Izvestiya vuzov. Yadernaya Energetika

The peer-reviewed scientific and technology journal. ISSN: 0204-3327

Comparative Analysis of k-ω SST Model and Porous Approach for HTGR Core Section Calculation

12/10/2025 2025 - #04 Modelling processes at nuclear facilities

Chubarov M.A. Zakharov M.Y. Tikhomirov G.V.

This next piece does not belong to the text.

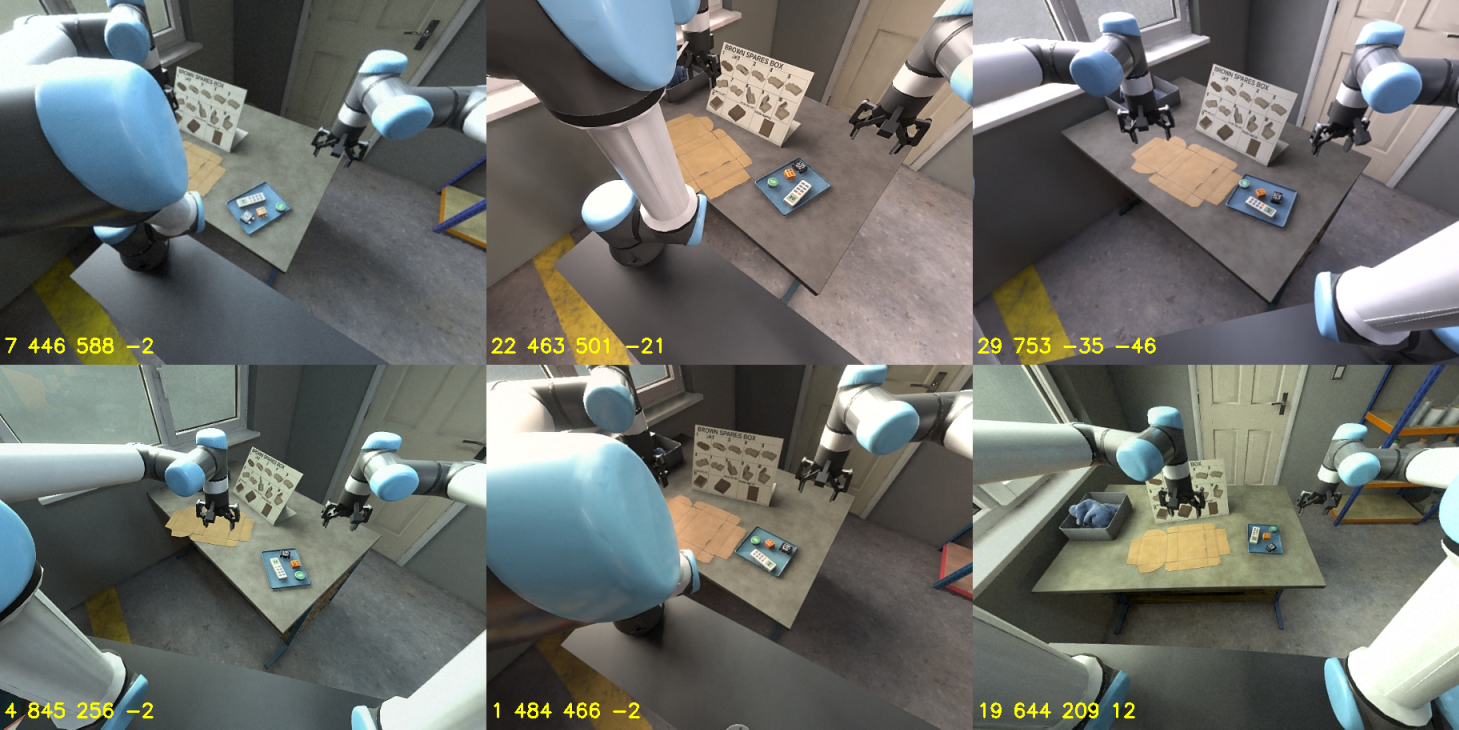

DOI: https://doi.org/10.26583/npe.2025.4.13

UDC: 621.039.52.034.3; 532.546.2

This study presents a comparative analysis of two geometric representations of the flow domain within RANS modeling for a segment of the high-temperature gas-cooled reactor (HTGR) core: a realistic representation with explicit modeling of fuel spheres and a porous one based on averaging the medium’s properties. The simulations were carried out using the LOGOS software package with the k-ω SST turbulence model. The realistic representation captures local flow and heat-transfer effects, including recirculation zones, accelerations within inter-particle gaps, and temperature peaks reaching up to 1310 K. In contrast, the porous approximation provides a smoothed, averaged picture with significantly lower values: the maximum velocity does not exceed 0.5 m/s, and the maximum temperature is 727 K. The average helium velocity in the pebble bed is 76.4% lower, and both the outlet temperature and the pressure drop differ by about 9%, accounting for the pre-computed linear resistance coefficients. The realistic approach is recommended for the analysis of local thermal-hydraulic characteristics, which are critical for transient and accident simulations, whereas the porous approximation, due to its computational efficiency, is suitable for preliminary studies and integral assessments, provided that the model is properly parameterized.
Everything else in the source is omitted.